Very few cases of biopsy-proven vasculitis associated with cocaine exposure have been reported. These cases describe a hypersensitivity-type vasculitic morphology that differs from the typical inflammatory central nervous system vasculitis. Supporting this is the fact that in cases of presumed cocaine-induced vasculitis, steroids failed to improve the patient's symptoms in the short term (Merkel et al. 1995). Most studies have failed to demonstrate these findings on autopsy (Brust 2002; Enevoldson 2004).
Cocaine may promote accelerated atherosclerosis, leading to longer term increased risk for AIS in cocaine users. Rabbits with high cholesterol that were exposed to cocaine demonstrated a greater extent of cholesterol plaque in the proximal thoracic aorta than control rabbits (Kolodgie et al. 1993). In the presence of cocaine, cell membranes are more permeable to atherogenic lipoproteins (Kolodgie et al. 1993, 1995, 1999).

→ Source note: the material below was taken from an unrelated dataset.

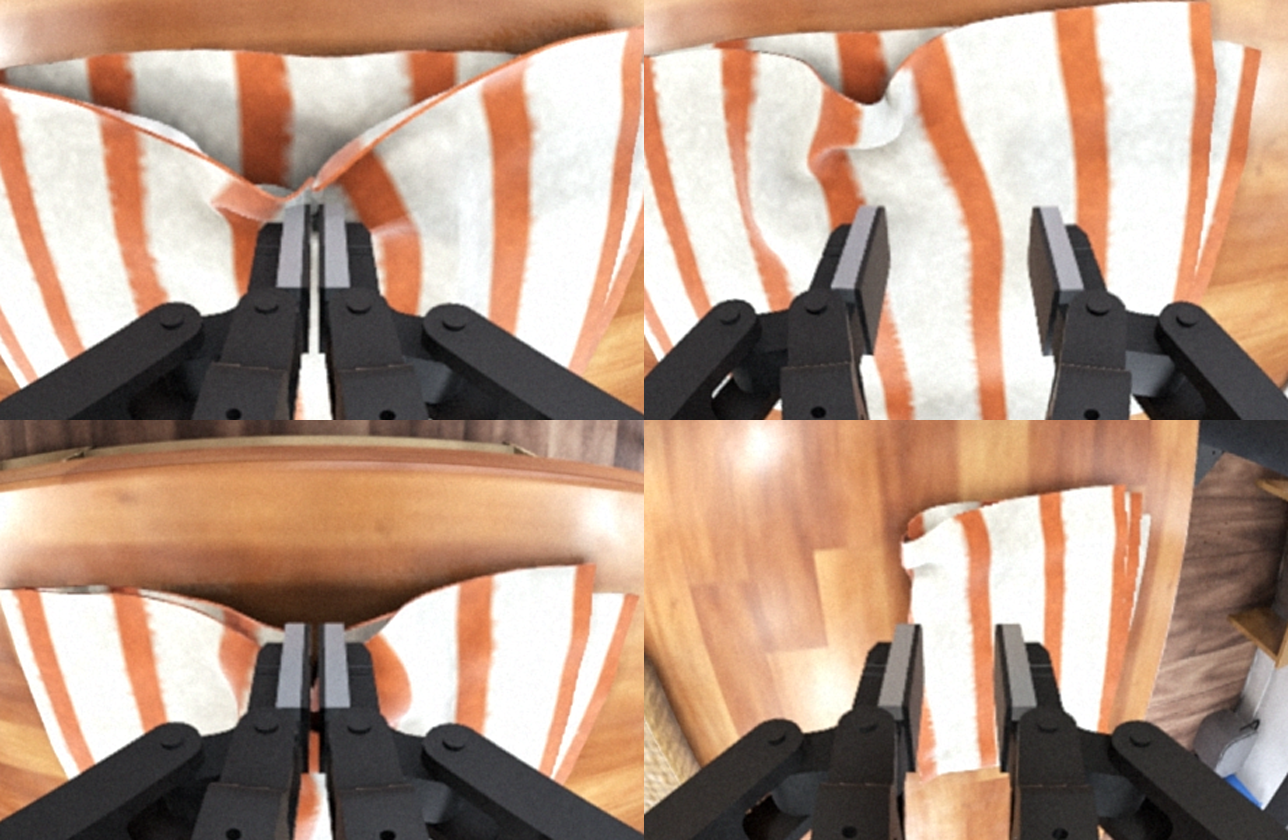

Cardioembolism is a well-known cause of cocaine-related stroke. Mechanisms of embolism and ischemic stroke include infective endocarditis in patients who inject cocaine hydrochloride, arrhythmia, acute and chronic dilated cardiomyopathy, and myocardial infarction (Sloan and Mattioni 1992). Cocaine use is highly associated with infective endocarditis: in one study of drug users with endocarditis, 79% were cocaine users (Chambers et al. 1987). In addition to embolization, endocarditis can cause a septic cerebral arteritis. Endocarditis provokes ICH from rupture of mycotic aneurysms and hemorrhagic transformation of embolic stroke (Hart et al. 1987; Enevoldson 2004; Hagan and Burney 2007).
Hypertensive surge with or without an underlying vascular malformation is the most common implicated etiology for ICH and SAH. The indirect sympathomimetic effects of cocaine transiently raise the systolic blood pressure, which can cause spontaneous bleeding in existing AVMs, aneurysms, or areas of old ischemic strokes, or may actually facilitate aneurysm formation (Nolte et al. 1995). Cocaine users with ICH have very high blood pressure on admission (Martin-Schild et al. 2009), and have blood in classic hypertensive locations. Brainstem hemorrhages were over-represented in patients with cocaine-associated ICH. Cocaine users with ICH have worse short-term functional outcome compared to patients with hemorrhage who are not cocaine users. In fact, cocaine users with ICH were nearly five times more likely to be dependent and three times more likely to die than patients with ICH who did not use cocaine (Martin-Schild et al. 2010). When SAH occurs in cocaine users, aneurysms are often detected on angiography (Oyesiku et al. 1993; Fessler et al. 1997).